E. Esperpento, esperpéntico/a
VALÈNCIA. «Deformemos la expresión en el mismo espejo que nos deforma las caras y toda la vida miserable de España», la última indicación de Max Estrella a don Latino en Luces de bohemia es idónea para entender el cine de Berlanga. Que Luis García-Berlanga partió de las mismas decisiones estéticas que Valle-Inclán en su literatura no es novedad —estas líneas pretenden, solo pretenden, asentar algunas ideas—. El cineasta vio en el esperpento el pretexto estético mediante el que confrontar al individuo con la sociedad, el elemento catalizador para mostrar la tragedia con actitud festiva.
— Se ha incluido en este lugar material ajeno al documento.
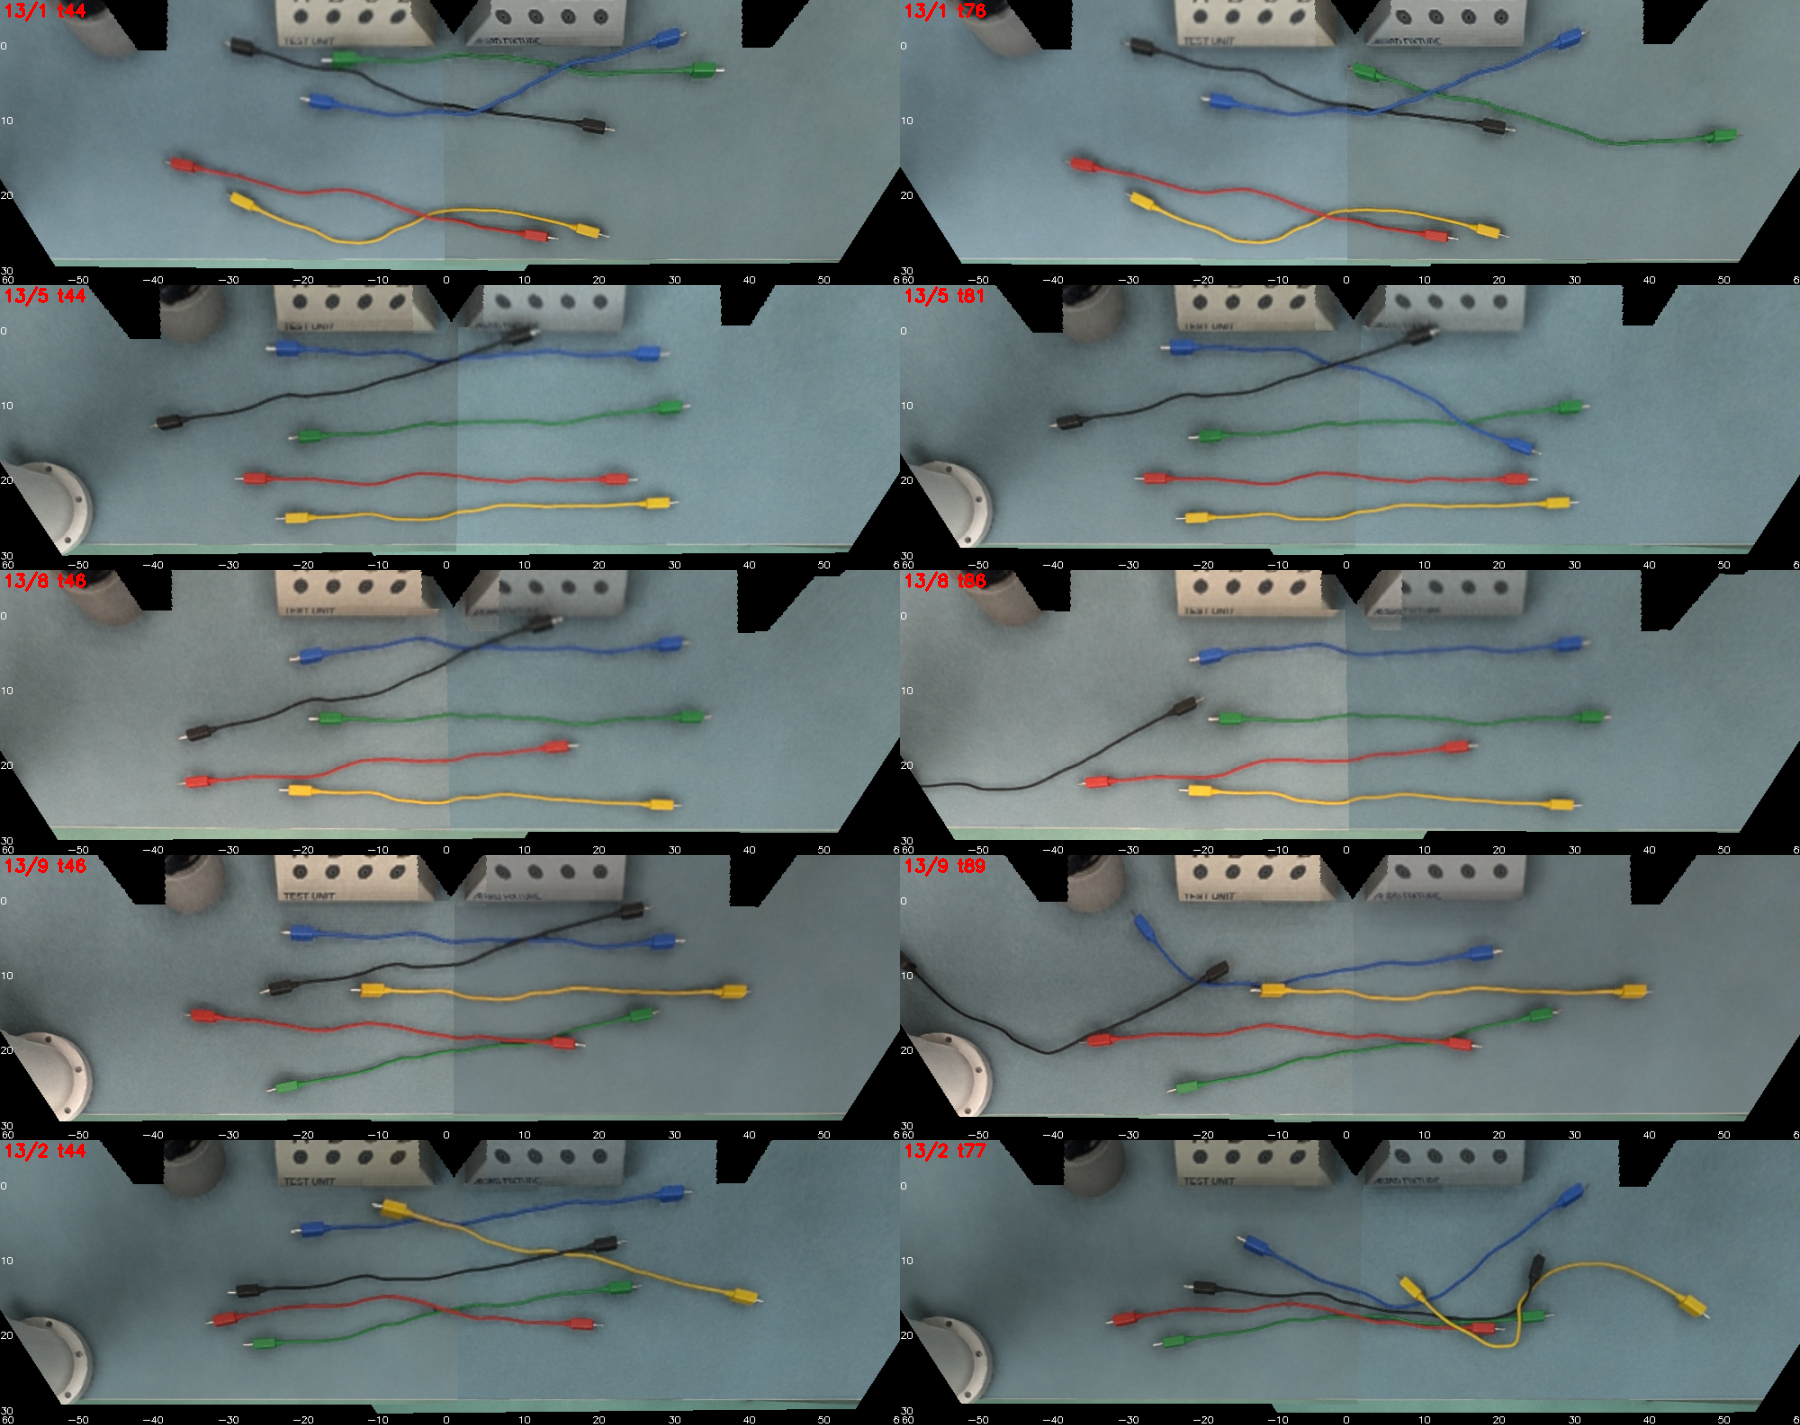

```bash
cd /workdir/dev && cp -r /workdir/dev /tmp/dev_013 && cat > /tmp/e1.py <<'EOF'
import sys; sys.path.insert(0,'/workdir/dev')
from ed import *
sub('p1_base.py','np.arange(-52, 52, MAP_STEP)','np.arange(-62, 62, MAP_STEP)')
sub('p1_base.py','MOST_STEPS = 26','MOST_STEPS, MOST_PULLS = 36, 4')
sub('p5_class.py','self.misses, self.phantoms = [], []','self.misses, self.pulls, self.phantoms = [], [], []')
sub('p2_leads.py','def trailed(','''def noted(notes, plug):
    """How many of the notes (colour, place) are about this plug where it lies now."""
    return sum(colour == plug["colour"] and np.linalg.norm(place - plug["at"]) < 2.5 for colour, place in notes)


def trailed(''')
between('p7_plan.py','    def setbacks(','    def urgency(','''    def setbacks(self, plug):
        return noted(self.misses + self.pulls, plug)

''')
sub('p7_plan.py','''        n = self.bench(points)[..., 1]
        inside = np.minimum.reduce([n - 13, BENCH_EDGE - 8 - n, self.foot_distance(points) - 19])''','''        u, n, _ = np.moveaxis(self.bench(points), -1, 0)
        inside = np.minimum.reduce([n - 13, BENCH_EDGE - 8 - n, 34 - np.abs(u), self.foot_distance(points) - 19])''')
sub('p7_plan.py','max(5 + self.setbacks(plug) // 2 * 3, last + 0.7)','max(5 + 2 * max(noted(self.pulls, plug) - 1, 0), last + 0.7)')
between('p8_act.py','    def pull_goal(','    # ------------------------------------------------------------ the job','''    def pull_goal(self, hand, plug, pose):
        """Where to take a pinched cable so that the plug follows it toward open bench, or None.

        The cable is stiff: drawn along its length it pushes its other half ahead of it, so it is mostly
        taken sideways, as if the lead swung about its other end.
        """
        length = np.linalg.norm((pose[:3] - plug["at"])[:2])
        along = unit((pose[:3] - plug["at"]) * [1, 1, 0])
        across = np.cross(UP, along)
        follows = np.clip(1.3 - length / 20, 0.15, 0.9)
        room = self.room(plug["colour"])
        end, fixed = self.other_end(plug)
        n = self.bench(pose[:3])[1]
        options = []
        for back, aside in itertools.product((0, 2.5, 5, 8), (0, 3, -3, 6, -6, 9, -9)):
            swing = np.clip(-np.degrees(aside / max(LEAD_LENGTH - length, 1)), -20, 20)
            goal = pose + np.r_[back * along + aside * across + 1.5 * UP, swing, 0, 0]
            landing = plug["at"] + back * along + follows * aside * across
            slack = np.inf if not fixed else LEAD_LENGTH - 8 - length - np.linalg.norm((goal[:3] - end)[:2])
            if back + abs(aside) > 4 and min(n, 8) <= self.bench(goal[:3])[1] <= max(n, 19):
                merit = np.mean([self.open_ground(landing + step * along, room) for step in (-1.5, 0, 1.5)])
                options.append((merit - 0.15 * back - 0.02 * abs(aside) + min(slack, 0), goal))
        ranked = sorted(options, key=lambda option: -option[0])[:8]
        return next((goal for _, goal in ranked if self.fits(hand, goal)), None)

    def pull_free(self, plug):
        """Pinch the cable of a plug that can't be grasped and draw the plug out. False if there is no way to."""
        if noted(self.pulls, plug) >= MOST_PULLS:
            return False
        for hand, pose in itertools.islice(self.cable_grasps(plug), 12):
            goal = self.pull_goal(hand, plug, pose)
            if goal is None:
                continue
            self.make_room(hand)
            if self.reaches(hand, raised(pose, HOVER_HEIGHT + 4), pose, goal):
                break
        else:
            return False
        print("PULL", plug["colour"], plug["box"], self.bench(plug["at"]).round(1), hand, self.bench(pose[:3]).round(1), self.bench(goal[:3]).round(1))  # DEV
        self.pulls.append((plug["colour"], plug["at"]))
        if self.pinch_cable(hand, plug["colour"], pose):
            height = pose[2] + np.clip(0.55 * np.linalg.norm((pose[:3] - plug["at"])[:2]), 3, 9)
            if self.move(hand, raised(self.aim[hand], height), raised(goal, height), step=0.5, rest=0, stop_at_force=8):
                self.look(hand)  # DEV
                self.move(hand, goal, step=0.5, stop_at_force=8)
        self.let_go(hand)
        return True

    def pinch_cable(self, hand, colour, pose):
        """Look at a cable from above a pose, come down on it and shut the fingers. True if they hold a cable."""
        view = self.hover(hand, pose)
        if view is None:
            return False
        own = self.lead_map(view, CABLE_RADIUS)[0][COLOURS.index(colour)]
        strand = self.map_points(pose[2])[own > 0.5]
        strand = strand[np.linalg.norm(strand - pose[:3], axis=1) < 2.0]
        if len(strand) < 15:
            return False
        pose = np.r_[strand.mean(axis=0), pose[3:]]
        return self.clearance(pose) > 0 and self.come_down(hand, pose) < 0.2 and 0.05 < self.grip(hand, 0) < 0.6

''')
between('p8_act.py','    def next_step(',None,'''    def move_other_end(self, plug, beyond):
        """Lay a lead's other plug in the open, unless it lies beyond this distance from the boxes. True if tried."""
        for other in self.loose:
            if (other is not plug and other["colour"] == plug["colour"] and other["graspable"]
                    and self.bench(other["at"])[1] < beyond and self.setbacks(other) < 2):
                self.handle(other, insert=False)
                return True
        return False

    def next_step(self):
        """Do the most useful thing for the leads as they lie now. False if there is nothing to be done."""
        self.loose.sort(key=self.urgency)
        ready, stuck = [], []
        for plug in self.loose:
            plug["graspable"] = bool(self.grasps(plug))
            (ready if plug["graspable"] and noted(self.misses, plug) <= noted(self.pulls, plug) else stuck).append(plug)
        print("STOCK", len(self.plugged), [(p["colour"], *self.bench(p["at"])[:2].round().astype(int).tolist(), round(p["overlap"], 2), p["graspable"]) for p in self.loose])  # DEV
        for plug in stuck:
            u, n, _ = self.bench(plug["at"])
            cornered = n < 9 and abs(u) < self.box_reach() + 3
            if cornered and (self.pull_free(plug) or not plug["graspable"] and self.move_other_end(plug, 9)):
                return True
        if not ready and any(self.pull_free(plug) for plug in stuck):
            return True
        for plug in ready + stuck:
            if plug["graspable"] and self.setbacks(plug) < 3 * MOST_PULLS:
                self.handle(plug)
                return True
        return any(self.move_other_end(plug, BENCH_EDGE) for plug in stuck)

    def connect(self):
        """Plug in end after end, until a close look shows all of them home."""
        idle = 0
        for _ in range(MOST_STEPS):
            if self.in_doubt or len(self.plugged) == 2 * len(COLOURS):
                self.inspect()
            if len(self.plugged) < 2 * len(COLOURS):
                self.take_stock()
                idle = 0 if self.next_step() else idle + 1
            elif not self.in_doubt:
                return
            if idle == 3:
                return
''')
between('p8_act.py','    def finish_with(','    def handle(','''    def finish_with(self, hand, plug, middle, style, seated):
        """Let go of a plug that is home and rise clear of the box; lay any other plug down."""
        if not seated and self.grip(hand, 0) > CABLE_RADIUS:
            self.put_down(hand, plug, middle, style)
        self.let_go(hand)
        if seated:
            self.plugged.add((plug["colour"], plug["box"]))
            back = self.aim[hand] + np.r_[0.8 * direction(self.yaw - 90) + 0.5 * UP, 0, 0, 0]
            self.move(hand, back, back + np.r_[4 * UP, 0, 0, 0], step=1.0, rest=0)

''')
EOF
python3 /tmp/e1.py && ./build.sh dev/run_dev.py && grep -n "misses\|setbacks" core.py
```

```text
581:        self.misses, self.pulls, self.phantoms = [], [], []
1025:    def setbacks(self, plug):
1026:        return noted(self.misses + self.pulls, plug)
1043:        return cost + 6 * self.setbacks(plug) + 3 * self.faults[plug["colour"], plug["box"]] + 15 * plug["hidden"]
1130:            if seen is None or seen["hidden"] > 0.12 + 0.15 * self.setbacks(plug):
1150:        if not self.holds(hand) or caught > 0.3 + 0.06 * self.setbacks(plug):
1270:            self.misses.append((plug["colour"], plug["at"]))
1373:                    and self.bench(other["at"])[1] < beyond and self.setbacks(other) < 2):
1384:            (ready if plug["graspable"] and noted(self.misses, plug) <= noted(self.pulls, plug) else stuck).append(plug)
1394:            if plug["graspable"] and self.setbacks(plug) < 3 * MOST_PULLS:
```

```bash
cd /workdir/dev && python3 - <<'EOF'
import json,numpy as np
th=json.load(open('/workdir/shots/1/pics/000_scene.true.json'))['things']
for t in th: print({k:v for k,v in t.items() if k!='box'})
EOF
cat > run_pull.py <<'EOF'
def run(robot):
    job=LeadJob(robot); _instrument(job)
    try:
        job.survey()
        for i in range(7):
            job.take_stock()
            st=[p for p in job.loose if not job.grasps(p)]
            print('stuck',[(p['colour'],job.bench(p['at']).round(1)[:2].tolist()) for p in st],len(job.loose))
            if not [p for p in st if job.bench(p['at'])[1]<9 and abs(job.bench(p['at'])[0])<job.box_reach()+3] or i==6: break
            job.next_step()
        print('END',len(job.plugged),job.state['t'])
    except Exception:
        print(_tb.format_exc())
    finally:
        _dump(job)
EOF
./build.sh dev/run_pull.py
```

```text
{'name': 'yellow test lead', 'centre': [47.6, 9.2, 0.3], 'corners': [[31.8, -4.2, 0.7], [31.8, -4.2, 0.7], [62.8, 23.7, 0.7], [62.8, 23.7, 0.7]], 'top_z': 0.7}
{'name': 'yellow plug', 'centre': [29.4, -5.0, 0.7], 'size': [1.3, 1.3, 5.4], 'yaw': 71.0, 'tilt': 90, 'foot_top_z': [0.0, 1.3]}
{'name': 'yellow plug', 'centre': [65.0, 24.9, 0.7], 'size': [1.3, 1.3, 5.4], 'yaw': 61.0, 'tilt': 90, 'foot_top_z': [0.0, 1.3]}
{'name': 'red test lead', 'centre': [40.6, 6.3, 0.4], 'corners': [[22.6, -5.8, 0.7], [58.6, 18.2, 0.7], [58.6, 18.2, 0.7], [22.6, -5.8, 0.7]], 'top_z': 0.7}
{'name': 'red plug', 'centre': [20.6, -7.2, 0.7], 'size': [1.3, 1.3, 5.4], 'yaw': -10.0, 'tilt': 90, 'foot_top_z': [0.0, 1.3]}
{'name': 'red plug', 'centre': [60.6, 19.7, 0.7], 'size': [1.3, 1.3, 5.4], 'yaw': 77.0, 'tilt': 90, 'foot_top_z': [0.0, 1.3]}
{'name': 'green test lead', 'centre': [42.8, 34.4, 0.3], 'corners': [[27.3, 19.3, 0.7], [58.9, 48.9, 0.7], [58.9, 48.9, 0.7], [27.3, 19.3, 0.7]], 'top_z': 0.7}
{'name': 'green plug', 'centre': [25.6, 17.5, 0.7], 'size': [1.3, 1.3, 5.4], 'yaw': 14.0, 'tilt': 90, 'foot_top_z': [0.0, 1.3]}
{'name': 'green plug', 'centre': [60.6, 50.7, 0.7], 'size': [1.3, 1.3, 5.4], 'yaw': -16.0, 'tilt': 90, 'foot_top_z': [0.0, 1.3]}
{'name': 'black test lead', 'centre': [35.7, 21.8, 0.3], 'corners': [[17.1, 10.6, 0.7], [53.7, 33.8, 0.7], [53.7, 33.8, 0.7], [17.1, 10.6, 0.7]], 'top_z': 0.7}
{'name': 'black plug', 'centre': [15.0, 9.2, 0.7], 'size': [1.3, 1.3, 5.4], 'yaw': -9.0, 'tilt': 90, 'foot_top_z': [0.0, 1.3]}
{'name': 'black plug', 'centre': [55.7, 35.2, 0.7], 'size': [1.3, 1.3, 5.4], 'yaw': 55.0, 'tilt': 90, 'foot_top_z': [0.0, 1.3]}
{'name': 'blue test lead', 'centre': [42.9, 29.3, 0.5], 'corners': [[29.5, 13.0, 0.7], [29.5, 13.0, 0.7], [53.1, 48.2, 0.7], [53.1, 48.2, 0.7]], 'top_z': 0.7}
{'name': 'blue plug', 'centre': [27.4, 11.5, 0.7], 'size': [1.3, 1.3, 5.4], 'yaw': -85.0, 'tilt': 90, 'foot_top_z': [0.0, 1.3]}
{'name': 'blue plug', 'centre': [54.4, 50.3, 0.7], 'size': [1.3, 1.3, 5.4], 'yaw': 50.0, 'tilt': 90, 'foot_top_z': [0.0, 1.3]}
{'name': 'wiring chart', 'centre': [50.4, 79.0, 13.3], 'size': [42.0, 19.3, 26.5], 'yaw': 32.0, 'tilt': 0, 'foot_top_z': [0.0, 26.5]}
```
Ya Baudelaire en el siglo XIX hablaba de la facilidad que tenían los españoles para el humor negro y la deformación grotesca, para reírse de nuestra sociedad con crueldad. Esa crítica ácida ha estado siempre presente en nuestras manifestaciones artísticas más castizas. Y es que puede que España no sea más que eso, por lo que no extraña que la comedia sea el género predilecto en nuestro cine, sobre todo en su faceta costumbrista, corrosiva.
Tras los inicios de Berlanga, cercanos a un neorrealismo desencantado, su cine dio un giro estético después de presentar sus dos films más ‘cosmopolitas’, La boutique (1967) y Tamaño natural (1974). Será a partir de los episodios nacionales cuando opte por el sentimiento trágico de la vida española que está en la génesis del esperpento de Valle-Inclán. La deformación con la que Valle jugaba en su literatura, Berlanga la maneja con soltura en la caótica escenografía de sus guiones —planos picados, trávelins, panorámicas, planos secuencia—.
Ambos fueron hábiles utilizando la retórica, la ironía y el humor negro del que hablaba Baudelaire. Unas técnicas que coinciden con las amargas palabras de Max Estrella que definen el esperpento en Luces de bohemia: «La tragedia nuestra no es tragedia (…). El sentido trágico de la vida española solo puede darse con una estética sistemáticamente deformada (…). España es una deformación grotesca de la civilización europea».
Personajes marginados y rechazados por la sociedad, personajes como marionetas dirigidas por otros, como ocurre en El verdugo; la inmovilidad de los poderes establecidos en Plácido; la falsa caridad de muchos de los personajes como también en Plácido o en Todos a la cárcel, así como la atención dedicada a las apariencias en ¡Novio a la vista! y la trilogía dedicada a los Leguineche. La constante reutilización de eslóganes políticos del momento como el Plan Marshall en ¡Bienvenido Mister Marshall!, los milagros de Lourdes y Fátima en Los jueves, milagro o la aparición de campañas publicitarias como la de Esa pareja feliz. Son algunos de los ejemplos esperpénticos que harán del cine de Berlanga la gran fiesta que era España.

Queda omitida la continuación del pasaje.